Sprecher und Abstracts


Prof. Thomas Jenuwein, Max-Planck-Institut für Immunbiologie und Epigenetik, Freiburg | Epigenetic Control of the Genome by Repetitive Elements
Prof. Christoph Plass, Deutsches Krebsforschungszentrum, Heidelberg | Cancer: Cell-of-Origin and Epigenetics
Dr. Charles B. Epstein, Broad Institute of MIT and Harvard, Cambridge, MA, USA | Mapping and Analysis of Chromatin Regulators
Dr. Jun Qi, Dana-Farber, Boston, MA, USA | Bromodomain-Inhibition with JQ1 as Therapeutic Strategy in Oncology
Prof. Andreas Neubauer, Universitätsklinikum Gießen und Marburg | Epigenetic Modifiers as Anti-Cancer Agents: Today and Tomorrow
Prof. Alexander Tarakhovsky, Rockefeller University, New York, NY, USA | Epigenetic Control of Antiviral Response and Inflammation
Dr. Daniel Vitt, 4SC, Planegg-Martinsried | Targeting Transcriptional Dysregulation with Epigenetic Modifiers


Über epigenetische Krebstherapie

Epigenetische Veränderungen beeinflussen den Aktivitätszustand bestimmter Gene und bewirken, dass diese vermehrt oder weniger stark abgelesen werden, verändern jedoch nicht die Erbinformationen in der DNA selbst. Durch diesen Mechanismus können differenzierte Zellen, wie zum Beispiel der Lunge, Nerven oder Haut, trotz identischer genetischer Informationen sehr unterschiedliche Funktionen ausüben.

Beim Übergang einer Zelle zur Krebszelle spielen epigenetische Veränderungen eine ebenso wichtige Rolle wie Genmutationen.
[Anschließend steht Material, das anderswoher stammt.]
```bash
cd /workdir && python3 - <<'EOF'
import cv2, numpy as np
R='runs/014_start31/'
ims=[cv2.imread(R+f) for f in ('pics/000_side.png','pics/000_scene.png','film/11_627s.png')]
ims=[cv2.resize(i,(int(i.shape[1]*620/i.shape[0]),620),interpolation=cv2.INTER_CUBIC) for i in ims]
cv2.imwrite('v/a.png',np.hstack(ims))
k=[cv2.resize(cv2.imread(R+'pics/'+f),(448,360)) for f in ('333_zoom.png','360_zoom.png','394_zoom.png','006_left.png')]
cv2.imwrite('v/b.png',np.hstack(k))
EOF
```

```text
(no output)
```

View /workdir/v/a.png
Die Epigenetik beeinflussen zu können, ist für die Krebstherapie äußerst vielversprechend. Epigenetische Wirkstoffe wie Resminostat und 4SC-202 von 4SC können diese epigenetischen Modifikationen wieder rückgängig machen. So unterbrechen oder bekämpfen die epigenetischen Krebswirkstoffe den für die Krebsentstehung verantwortlichen Mechanismus und machen die Krebszellen für das körpereigene Immunsystem sichtbar oder empfänglicher für eine immuntherapeutische Krebsbehandlung.

Die Epigenetik gilt als wachstumsstarker Zukunftsmarkt der Onkologie, da sie sowohl für monotherapeutische Ansätze als auch für die Kombination mit immunologischen Krebsmedikamenten und anderen therapeutischen Wirkstoffen vielversprechende Perspektiven bietet. Laut einem Bericht des Forschungs- und Beratungsunternehmens Grand View Research vom Oktober 2015 wird für den weltweiten Epigenetik-Markt im Jahr 2022 ein Umsatz von 16 Mrd. US-$ nach 4 Mrd. US-$ im Jahr 2014 erwartet.